Андрей Волос. Маскавская Мекка. Роман. М., Издательский Дом «Зебра Е», 2003, 416 стр.
Новый роман Волоса — это, кроме всего прочего, впечатляющая коллекция отечественных архетипов. Социальные и экзистенциальные матрицы, национальная планида и русский человек в собственном соку. Плюс к тому, в подарок любителю полижанра и полистиля, забавное сочетание проблемного романа, соцарта, фэнтези, сатирического гротеска, лавстори и еще чего-то. Сплав не всем покажется бесспорным, но такого рода «бесспорной» прозы, может быть, не бывает вовсе, такая проза и должна топорщиться во все стороны.
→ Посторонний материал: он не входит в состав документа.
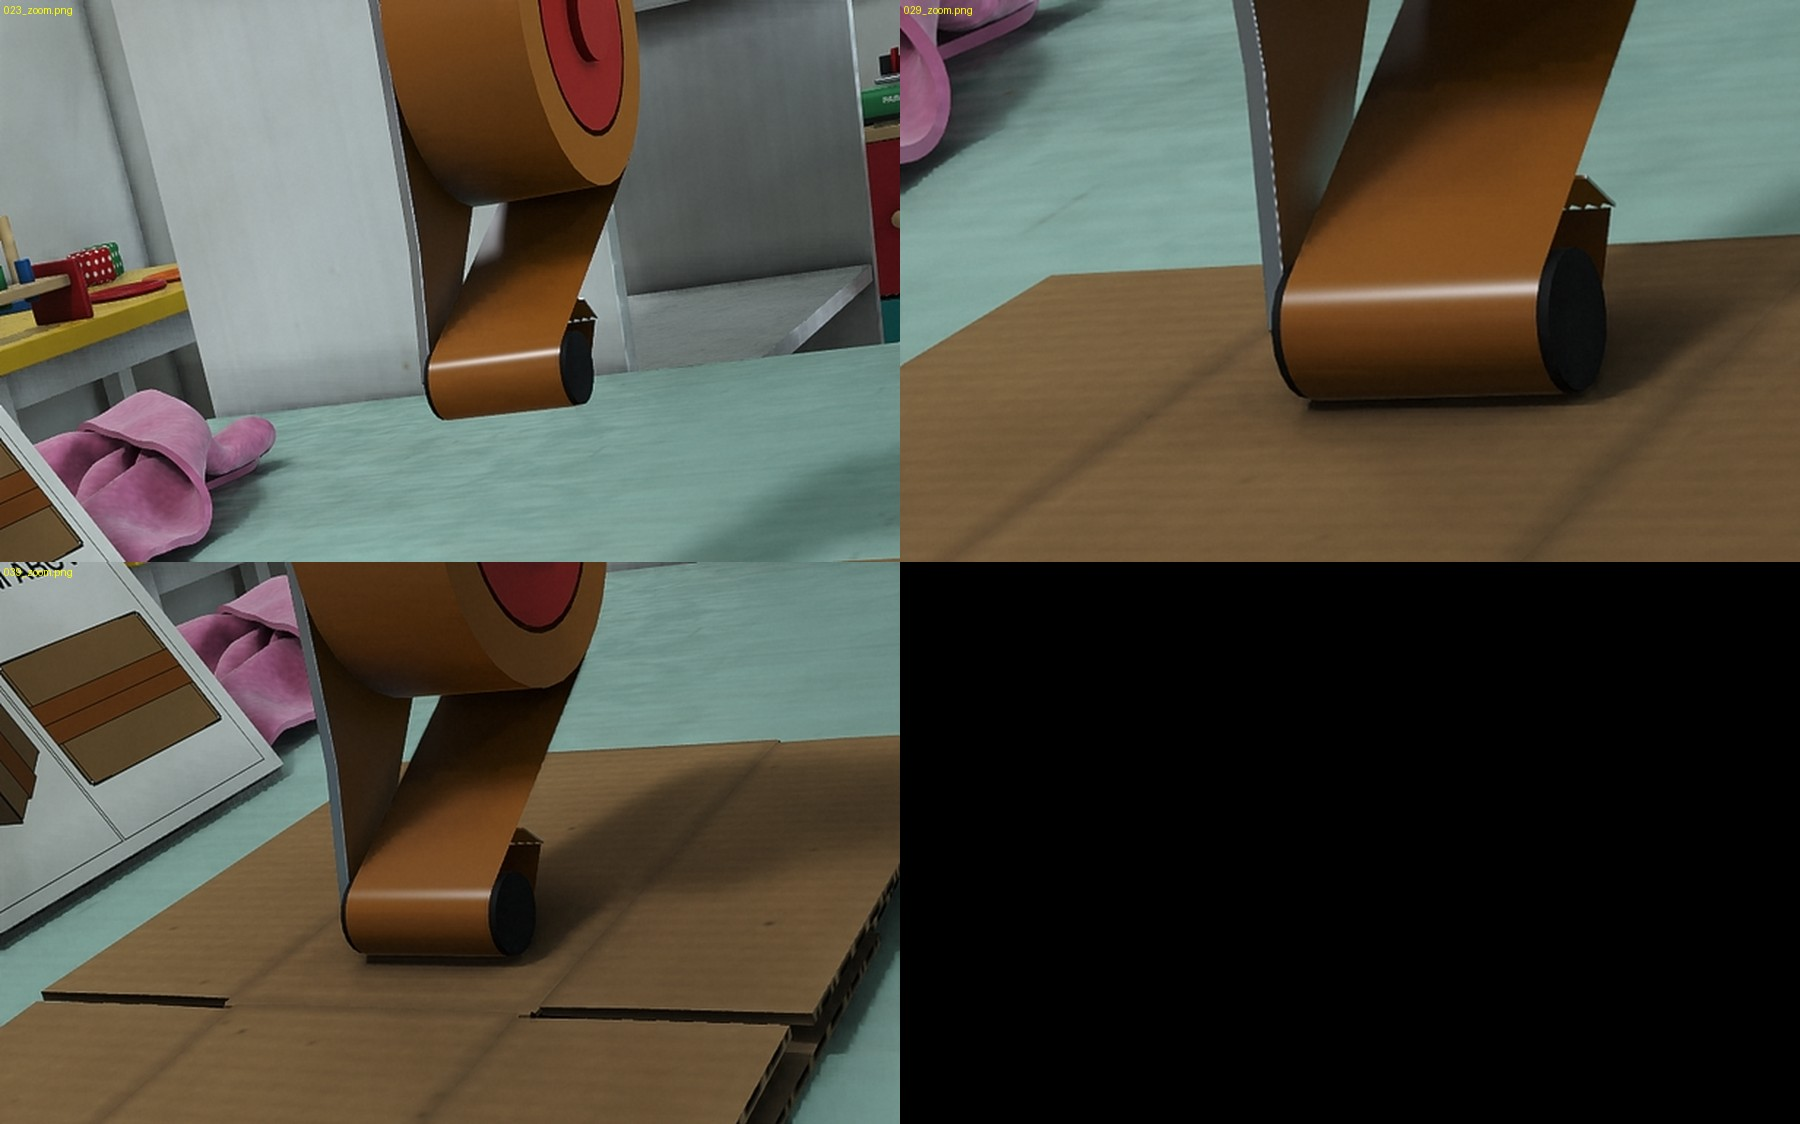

Провоцировать, раздражать. Новый роман Андрея Волоса мне больше всего напомнил сатиру Булгакова 20-х годов (вплоть до скрытых интертекстуальных цитат). В нем нет политической конъюнктуры, автор небезуспешно пытается мыслить на уровне глобальных тенденций и угроз. И при этом остается безупречным гуманистом, что в нынешние смутные времена почти вышло из моды. Если герои Уэльбека уезжают на Восток, то у Волоса Восток сам приходит в Москву. Которая и не Москва уже, а вовсе Маскав. Вместо цивилизованного рынка на стогнах Третьего Рима перекипает восточный базар. Нельзя сказать, что автор (кстати, эмигрант из Душанбе) в восторге; тем более, что у него в романе параллельно с криминализованной азиатчиной, в скольких-то верстах от столицы, еще существует отреставрированная в духе лучших сталинских традиций резервация «совка». Такие вот громоздкие повороты руля. Социальный пафос автора двоится. Или это я не решаюсь понять, предостережение предо мною — или приговор. То ли писатель хочет сказать: пока Россия, аки былинный богатырь, мается на перекрестке судьбы, история уже делает (сделала??) свой выбор за нее. То ли мысль Волоса такова: русские как народ, падкий на крайности, обречен либо на самый дикий анархический разгул — либо на железный тоталитарный зажим. Куда ни кинь — всюду клин. Но есть же в стране хорошие люди. Есть. Тут Волос идет испытанным путем, актуализируя булгаковско-пастернаковскую тему любви и преданности двух интеллигентных одиночек-отщепенцев, тему женской верности и жертвенности. Герои красиво друг друга любят и нелепо пропадают в смертельных русских далях. Архетипический сюжет, который покуда не поправили ни история, ни ментальность. Неожиданный, остроумный, горький и трогательный роман — и по-настоящему увлекательное чтение. Пружина натянута очень туго и раскручивается с огромной скоростью, так что при чтении волосы шевелятся от ветра.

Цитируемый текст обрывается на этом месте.